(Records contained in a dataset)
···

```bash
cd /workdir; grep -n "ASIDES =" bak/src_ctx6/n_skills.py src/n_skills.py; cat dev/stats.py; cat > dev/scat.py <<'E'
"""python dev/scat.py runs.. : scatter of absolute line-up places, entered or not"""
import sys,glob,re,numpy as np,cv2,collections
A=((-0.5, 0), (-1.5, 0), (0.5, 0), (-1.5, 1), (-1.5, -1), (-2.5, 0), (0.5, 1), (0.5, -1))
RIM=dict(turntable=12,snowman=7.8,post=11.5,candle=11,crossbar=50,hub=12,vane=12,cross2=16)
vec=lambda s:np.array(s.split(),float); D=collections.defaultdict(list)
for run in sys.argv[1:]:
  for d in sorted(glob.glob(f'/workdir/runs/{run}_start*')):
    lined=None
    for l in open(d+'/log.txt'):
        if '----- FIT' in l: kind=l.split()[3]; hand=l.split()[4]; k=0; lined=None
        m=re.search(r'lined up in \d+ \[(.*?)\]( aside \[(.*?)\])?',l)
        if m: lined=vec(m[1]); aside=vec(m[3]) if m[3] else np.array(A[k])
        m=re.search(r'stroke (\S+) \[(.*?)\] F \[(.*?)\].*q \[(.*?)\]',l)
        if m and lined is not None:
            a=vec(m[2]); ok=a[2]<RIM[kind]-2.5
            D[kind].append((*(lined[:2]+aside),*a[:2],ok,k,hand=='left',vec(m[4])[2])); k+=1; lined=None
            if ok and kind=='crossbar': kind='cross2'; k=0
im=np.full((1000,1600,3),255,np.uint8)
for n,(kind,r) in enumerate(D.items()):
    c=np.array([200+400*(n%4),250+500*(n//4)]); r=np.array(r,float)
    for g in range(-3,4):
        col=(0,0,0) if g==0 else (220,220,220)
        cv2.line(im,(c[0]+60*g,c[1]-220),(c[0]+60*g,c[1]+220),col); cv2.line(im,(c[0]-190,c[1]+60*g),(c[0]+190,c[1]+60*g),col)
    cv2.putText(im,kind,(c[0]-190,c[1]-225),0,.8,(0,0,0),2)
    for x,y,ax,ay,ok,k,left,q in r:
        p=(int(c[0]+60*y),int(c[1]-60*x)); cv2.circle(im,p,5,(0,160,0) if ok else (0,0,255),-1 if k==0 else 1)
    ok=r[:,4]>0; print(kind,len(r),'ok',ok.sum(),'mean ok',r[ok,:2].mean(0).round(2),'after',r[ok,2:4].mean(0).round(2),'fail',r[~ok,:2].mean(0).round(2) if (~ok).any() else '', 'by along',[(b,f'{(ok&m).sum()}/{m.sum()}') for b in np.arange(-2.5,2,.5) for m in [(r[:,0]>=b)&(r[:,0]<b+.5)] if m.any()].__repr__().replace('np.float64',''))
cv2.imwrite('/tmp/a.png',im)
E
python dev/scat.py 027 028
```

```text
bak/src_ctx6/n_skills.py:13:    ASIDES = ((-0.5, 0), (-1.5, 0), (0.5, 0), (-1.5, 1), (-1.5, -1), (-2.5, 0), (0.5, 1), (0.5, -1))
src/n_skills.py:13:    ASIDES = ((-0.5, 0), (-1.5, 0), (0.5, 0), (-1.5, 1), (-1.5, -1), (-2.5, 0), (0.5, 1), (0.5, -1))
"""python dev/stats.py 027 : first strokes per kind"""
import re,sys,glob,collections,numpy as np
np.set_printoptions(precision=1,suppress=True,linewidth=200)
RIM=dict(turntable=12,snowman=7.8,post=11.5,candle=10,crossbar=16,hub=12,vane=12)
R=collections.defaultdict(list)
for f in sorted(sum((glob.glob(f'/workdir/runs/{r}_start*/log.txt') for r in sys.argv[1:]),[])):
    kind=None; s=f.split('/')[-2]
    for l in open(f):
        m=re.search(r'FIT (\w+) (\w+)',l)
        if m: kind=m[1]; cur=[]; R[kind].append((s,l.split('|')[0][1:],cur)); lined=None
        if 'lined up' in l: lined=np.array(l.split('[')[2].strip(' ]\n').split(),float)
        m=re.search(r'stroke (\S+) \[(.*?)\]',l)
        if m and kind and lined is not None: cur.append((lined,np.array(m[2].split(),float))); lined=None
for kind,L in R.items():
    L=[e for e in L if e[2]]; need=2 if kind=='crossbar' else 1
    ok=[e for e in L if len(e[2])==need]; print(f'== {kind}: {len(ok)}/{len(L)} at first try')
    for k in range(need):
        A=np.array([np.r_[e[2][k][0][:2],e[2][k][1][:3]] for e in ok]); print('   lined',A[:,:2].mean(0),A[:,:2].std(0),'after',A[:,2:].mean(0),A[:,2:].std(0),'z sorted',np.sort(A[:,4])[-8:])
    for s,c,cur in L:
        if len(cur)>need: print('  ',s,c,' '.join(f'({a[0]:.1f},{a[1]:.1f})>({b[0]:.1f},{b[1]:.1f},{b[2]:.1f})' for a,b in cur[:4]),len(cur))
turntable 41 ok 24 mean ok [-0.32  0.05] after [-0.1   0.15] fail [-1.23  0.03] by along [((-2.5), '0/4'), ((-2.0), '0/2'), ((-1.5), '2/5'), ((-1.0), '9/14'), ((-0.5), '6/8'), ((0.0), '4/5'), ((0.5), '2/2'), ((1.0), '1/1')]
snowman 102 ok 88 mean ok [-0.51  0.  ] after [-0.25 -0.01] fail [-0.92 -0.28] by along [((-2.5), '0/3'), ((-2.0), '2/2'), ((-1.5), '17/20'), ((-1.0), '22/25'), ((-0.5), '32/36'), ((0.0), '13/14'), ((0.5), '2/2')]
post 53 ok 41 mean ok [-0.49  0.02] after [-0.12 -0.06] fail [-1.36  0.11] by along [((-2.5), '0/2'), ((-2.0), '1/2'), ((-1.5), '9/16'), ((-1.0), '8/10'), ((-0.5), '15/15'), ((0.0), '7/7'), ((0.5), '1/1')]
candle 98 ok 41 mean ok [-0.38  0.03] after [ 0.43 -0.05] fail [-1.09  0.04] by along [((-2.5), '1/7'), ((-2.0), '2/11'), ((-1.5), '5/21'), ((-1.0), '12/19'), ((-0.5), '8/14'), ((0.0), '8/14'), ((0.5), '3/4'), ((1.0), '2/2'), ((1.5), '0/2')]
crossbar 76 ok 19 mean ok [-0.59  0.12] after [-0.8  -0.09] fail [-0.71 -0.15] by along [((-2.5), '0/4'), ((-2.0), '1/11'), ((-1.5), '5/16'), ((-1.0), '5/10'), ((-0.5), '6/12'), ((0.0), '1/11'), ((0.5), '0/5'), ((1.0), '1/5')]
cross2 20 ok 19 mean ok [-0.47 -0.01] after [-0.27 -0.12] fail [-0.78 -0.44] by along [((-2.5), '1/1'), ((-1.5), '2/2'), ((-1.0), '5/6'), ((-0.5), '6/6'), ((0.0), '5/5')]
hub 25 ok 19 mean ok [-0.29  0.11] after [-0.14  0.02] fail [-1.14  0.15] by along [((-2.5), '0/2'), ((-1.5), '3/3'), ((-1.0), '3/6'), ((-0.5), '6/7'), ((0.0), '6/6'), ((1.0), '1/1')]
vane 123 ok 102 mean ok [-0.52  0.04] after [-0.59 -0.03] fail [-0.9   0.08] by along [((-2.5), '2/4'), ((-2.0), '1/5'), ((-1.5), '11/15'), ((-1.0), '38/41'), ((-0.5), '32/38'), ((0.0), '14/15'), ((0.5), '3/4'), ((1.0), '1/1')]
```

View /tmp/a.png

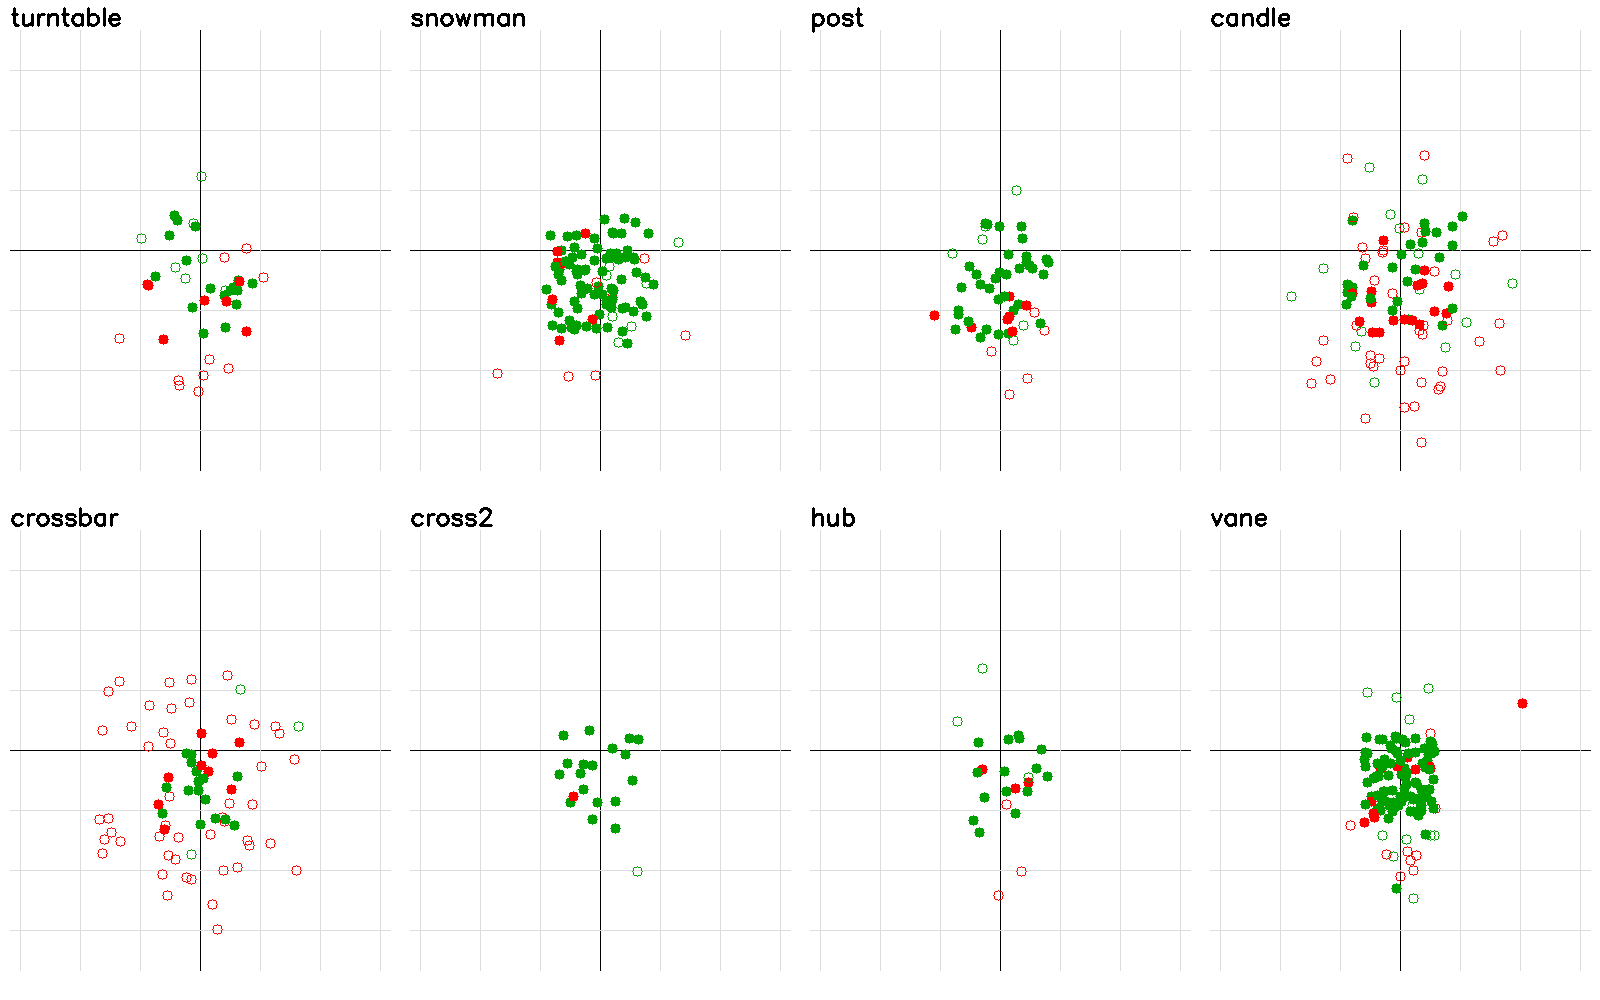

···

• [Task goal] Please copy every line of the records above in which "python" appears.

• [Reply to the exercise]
"""python dev/scat.py runs.. : scatter of absolute line-up places, entered or not"""
python dev/scat.py 027 028
"""python dev/stats.py 027 : first strokes per kind"""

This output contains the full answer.